Eventually Katrina gave up and she just resumed staring at her own lap in silence.
After awhile Amanda spoke. “Katrina, I need to know where you got it. What you were doing with it.”
“I was just... I don’t know... Coal had one-”
“Coal had one?”
Katrina nodded. “It-”
“How do you know Coal had one?” Her mother’s questions were faster now, more urgent.
Katrina looked up as she nervously chewed on one finely manicured fingernail. She could see similar levels of worry reflected in her mother’s face.
“Katrina?”
Katrina glanced back down. She forced her fingers from her mouth to her lap again. Yes, she was definitely going to be in trouble if she wasn’t already. “Because I went to his house.”
A beat of silence.
“When? Why?”
She could hear the tremble of anger in her mother’s voice and she decided she better explain fast.
“Because Gemma said I couldn’t even steal a rose from his garden and so I... I went there and the door was open so I went inside. I thought I saw someone but it was just a ghost or something... and I wasn’t there very long... but he had this vase on the table and it looked like that one and so when I saw that one at the house the other day-”
“Hold on. Hold on.” Amanda held up a hand to stop her. “The Milton house?”
Katrina nodded. “When I saw it, I just took it. I figured since Coal had one then it must be important, powerful you know?” Katrina risked a glance at her mother again.
Amanda had one eyebrow raised.
Katrina shrunk back in her seat. “I wasn’t really doing much. I was just trying to read it, I didn’t think-”
“No, you didn’t think.”
Katrina was silent.
She heard her mother sigh.
“So, I’m really not going to disappear?”
“No.” The reply was more gentle this time. “If you were then it would have happened already.”
Katrina’s lip trembled. She brought her fingers up to them. “I... I thought...” She blinked and felt a couple of tears fall. She could see her mother’s blurred arms reaching for her, pulling her into a hug. Vaguely she registered that her mother still had both her hands. “Did you really have to kill a unicorn for it?” Katrina asked finally as Amanda stroked her hair.
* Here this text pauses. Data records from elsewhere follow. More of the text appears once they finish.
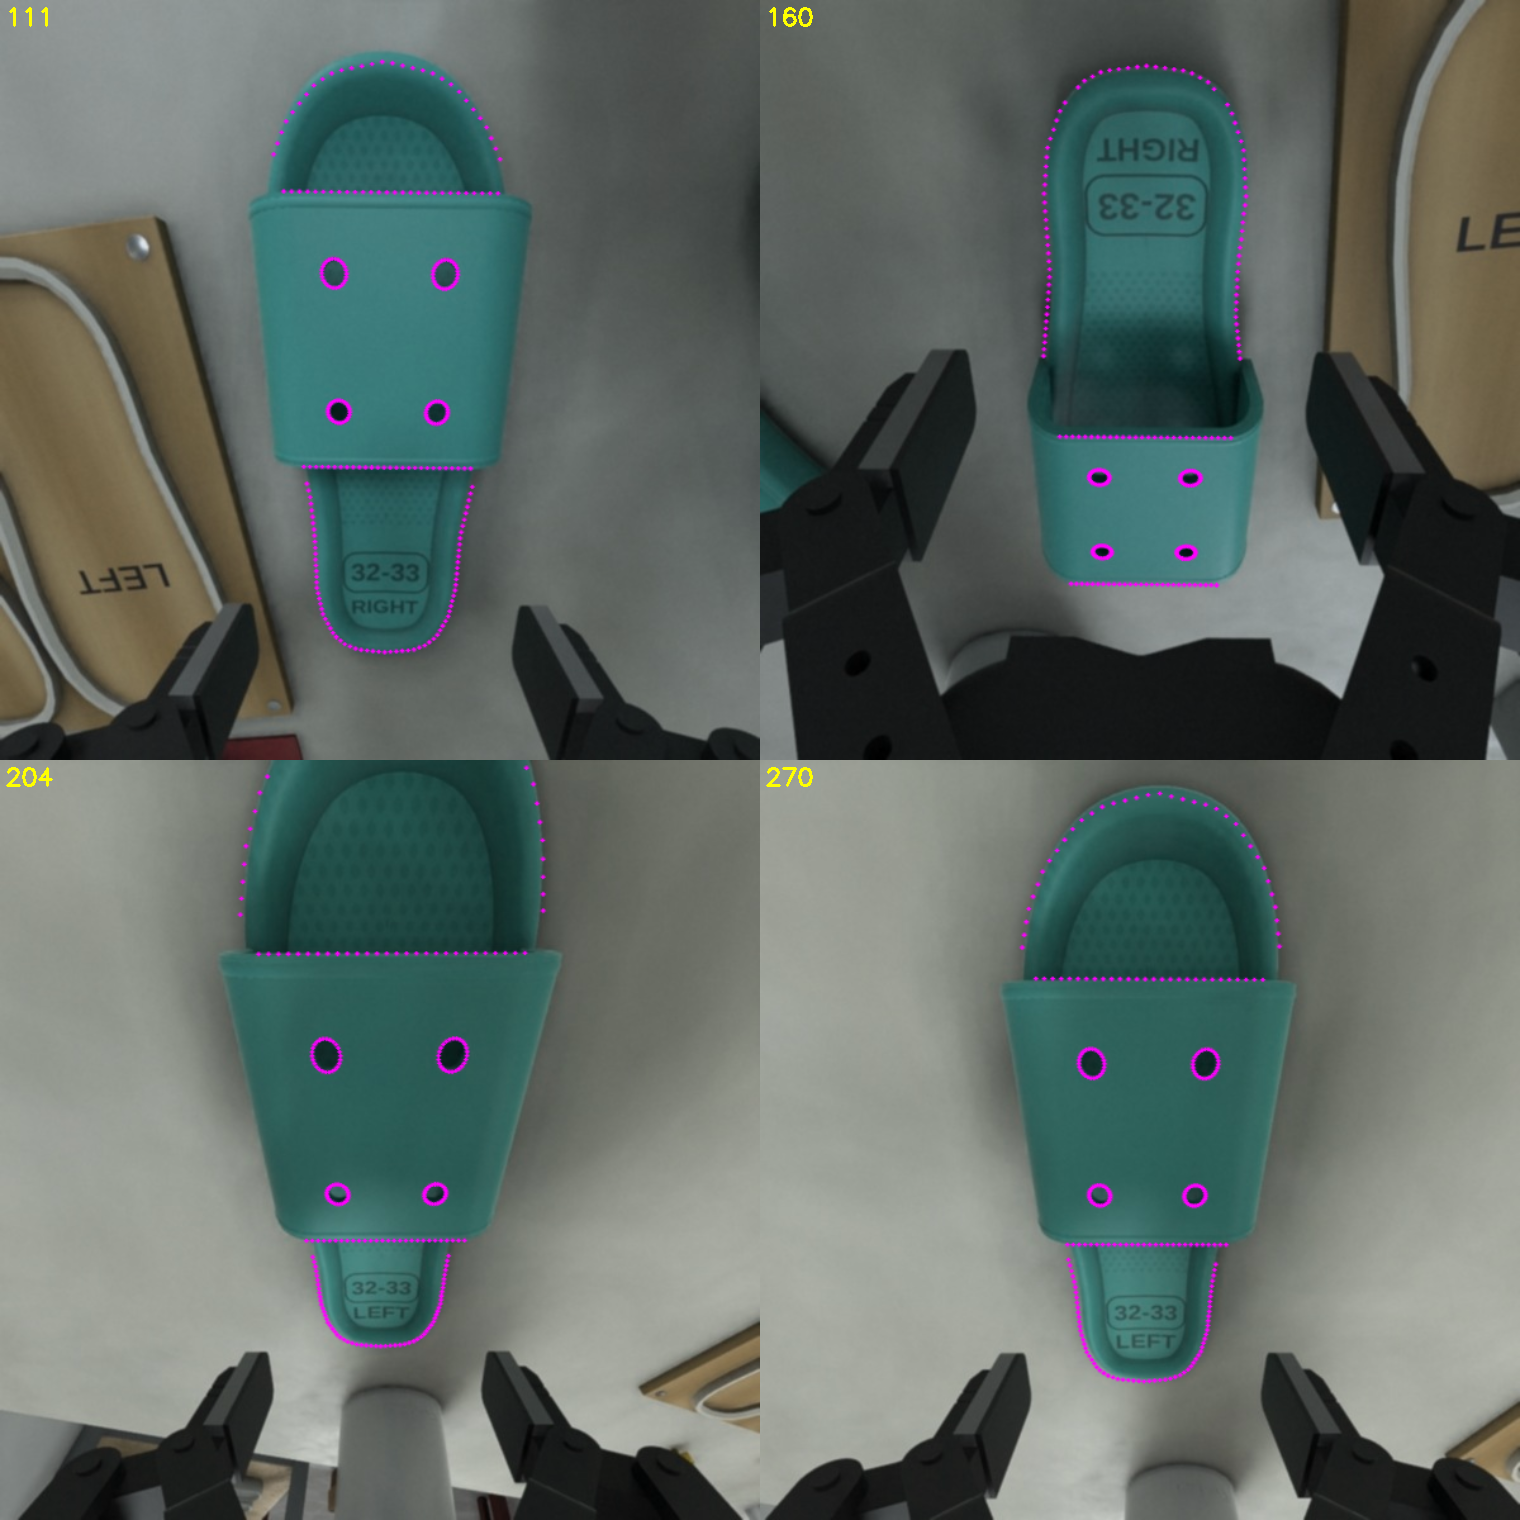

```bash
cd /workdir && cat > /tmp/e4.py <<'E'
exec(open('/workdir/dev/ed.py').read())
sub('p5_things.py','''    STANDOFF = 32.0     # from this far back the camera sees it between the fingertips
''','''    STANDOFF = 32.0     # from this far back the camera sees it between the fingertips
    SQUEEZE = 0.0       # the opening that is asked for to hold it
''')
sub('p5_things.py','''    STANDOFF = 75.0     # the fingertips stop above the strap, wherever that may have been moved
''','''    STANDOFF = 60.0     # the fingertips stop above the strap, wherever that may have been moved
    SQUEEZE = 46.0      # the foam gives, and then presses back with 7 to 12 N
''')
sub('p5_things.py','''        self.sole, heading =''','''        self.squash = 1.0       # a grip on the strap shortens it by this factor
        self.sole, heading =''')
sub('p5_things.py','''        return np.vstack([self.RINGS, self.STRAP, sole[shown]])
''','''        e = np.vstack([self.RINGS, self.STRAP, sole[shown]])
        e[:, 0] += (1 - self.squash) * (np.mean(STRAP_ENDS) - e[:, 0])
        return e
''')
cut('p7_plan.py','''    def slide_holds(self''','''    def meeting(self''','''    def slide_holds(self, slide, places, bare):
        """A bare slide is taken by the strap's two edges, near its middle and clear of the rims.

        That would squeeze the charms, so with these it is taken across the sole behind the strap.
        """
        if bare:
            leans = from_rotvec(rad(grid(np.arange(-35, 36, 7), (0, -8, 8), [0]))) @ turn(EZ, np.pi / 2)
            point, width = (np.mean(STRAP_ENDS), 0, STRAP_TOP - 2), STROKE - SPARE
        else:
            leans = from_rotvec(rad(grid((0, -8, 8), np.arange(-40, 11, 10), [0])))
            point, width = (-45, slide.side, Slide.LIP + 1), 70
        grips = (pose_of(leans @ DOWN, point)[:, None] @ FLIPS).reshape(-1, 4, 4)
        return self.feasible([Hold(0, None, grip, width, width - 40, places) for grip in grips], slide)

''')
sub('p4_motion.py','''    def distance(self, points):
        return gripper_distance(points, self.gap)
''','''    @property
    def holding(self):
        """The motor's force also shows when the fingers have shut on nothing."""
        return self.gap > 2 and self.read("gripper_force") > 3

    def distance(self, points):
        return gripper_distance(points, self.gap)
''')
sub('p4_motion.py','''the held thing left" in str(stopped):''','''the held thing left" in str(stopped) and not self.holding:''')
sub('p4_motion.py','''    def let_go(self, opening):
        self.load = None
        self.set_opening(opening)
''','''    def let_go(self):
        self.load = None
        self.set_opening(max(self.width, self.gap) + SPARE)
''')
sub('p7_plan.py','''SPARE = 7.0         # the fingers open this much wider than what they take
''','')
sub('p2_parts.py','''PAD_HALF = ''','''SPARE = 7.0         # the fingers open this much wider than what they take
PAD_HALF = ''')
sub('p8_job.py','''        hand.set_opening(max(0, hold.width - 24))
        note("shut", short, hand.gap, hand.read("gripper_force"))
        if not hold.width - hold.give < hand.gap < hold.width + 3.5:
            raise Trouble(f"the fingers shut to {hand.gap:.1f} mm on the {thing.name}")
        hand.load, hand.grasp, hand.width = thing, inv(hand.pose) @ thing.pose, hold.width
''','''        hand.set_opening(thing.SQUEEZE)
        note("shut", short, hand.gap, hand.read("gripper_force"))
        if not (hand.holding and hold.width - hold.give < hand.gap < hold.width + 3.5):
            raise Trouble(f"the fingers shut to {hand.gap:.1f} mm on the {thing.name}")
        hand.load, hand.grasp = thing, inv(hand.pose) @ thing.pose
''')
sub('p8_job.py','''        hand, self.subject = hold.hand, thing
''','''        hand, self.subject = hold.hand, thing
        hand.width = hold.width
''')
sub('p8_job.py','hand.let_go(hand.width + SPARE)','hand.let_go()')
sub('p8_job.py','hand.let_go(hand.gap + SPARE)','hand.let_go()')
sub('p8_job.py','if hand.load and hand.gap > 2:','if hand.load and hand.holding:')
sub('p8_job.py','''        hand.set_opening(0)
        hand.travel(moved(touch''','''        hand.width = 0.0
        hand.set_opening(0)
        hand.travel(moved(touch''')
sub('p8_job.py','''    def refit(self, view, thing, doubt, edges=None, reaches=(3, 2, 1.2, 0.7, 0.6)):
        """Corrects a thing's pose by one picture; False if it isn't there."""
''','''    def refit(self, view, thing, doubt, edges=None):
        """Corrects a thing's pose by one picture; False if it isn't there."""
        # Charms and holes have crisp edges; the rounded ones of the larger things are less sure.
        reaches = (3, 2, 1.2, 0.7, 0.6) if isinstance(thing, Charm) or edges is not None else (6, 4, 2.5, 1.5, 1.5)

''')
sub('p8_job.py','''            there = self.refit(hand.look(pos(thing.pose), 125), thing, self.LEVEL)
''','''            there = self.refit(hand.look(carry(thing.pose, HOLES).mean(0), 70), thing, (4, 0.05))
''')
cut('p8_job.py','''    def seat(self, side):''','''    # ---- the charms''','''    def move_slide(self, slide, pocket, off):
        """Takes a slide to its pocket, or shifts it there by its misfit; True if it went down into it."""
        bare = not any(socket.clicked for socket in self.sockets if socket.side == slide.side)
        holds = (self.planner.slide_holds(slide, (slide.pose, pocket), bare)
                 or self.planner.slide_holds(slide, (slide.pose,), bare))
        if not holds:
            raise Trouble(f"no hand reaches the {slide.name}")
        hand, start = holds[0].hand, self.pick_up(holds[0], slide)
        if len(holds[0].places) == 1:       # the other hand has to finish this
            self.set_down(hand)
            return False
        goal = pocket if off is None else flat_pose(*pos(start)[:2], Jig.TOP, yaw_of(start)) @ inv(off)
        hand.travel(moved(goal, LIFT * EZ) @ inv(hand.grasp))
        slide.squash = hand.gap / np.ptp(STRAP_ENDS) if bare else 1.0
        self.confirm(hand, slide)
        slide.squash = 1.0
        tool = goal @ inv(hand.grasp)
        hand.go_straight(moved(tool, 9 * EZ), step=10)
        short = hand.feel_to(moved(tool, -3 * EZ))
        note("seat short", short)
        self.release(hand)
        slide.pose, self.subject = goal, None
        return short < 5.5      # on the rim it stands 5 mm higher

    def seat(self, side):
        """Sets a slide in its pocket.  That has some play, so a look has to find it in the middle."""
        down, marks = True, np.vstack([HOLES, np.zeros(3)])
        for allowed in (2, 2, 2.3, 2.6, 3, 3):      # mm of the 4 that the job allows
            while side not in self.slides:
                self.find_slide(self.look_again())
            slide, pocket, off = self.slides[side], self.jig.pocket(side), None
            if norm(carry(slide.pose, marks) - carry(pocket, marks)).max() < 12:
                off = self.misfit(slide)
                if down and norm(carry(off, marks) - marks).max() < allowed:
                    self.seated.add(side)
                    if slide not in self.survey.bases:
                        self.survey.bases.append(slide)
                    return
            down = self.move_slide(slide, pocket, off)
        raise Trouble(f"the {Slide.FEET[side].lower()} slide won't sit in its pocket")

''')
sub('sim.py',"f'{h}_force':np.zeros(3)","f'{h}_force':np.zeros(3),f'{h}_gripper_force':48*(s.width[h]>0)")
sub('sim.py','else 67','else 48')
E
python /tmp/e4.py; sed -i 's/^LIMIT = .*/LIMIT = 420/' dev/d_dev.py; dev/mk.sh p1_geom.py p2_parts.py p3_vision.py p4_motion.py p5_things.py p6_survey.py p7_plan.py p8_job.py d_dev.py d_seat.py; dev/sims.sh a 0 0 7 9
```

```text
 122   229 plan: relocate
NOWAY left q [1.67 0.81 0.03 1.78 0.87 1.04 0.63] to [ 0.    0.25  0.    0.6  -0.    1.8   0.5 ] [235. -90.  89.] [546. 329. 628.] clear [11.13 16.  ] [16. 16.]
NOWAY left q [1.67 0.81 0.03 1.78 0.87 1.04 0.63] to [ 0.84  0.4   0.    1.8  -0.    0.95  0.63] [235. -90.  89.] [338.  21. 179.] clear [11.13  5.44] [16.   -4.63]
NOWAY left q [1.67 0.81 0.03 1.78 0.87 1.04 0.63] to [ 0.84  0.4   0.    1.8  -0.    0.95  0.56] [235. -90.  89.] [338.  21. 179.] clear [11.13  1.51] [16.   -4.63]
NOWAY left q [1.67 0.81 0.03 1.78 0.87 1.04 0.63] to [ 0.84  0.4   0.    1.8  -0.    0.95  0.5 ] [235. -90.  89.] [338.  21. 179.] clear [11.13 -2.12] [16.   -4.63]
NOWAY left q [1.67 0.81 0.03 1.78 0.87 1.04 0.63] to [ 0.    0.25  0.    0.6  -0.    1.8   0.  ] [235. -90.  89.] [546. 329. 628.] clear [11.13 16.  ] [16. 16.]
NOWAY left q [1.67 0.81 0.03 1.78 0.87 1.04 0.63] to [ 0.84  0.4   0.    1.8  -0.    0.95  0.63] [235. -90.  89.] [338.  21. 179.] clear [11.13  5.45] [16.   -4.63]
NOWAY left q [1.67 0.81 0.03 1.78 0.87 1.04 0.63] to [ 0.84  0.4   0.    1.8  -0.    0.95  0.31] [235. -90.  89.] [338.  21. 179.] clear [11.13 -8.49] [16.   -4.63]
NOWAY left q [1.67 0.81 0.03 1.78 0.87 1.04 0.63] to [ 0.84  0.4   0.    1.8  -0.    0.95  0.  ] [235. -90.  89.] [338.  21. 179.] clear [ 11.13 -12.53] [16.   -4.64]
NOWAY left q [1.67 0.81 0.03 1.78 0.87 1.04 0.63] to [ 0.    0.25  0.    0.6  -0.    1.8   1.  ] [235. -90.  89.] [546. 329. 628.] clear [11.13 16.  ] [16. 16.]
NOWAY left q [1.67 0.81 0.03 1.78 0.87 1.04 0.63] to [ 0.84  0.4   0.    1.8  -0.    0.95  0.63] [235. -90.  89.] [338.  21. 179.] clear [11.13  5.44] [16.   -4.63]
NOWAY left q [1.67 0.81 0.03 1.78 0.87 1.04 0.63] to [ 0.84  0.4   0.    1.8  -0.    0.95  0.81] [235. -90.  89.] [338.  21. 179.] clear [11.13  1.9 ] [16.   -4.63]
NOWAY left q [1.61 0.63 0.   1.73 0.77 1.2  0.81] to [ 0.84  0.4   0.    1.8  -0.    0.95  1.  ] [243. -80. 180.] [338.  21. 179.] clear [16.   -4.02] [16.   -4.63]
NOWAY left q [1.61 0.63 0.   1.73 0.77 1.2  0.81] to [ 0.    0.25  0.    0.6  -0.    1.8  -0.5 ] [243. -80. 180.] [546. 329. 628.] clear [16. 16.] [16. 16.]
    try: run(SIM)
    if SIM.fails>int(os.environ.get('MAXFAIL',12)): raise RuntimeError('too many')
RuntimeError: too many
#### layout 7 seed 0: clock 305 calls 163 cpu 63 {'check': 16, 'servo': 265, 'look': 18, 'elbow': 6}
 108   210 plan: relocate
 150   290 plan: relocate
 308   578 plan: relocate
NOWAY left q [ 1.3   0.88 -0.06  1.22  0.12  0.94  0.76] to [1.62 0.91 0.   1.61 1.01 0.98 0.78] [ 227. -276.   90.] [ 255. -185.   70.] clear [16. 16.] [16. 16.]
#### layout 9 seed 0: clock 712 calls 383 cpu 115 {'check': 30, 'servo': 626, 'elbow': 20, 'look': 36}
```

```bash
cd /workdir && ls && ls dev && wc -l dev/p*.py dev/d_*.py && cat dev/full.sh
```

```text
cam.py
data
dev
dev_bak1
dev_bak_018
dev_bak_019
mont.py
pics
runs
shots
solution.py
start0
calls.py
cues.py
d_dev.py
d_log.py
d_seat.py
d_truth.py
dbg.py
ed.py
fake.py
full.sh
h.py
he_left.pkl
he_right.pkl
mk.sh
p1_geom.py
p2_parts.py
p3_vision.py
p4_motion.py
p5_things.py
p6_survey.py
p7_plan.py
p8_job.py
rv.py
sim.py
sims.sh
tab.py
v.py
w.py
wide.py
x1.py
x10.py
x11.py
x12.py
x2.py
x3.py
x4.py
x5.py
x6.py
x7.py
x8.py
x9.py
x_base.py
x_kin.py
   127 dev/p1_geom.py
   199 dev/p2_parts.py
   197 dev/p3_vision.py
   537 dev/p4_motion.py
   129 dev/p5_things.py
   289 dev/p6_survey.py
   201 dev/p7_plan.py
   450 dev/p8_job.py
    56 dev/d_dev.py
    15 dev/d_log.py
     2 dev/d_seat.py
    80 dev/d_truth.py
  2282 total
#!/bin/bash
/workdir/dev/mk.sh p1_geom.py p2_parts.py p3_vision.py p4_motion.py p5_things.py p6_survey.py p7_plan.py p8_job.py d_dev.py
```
“I did.” Amanda replied softly.
“I’m sorry.”
“I’m just glad you’re okay.”
Katrina felt all her worries fade away in the warmth of that hug. For a moment it was almost as if the morning hadn’t happened.
“Why’d you go to Wolf’s?” Katrina asked when they finally broke apart.
Amanda hesitated. “I wasn’t sure if it worked and I went to see him about Lily. I thought maybe the spell would help her too.”
“Would it?”
Her mother hesitated. “A little.”
Katrina frowned. “You did it on her at the same time?”
Her mother nodded.
“To slow the zombification? Does that mean-”
“It wasn’t just for you. The unicorn was worth more than one person today.”
Katrina frowned. That hadn’t been what she was going to ask but the speed at which her mother had interrupted and the shift in her posture told Katrina that maybe she was deliberately avoiding answering the other unspoken question. Was Lily safe from turning?
Her mother seemed determined to draw her attention away for the issue as her next question changed the subject. “So Coal had one like that one?”
Katrina took the hint. She nodded. “Just like it. Only his was red.”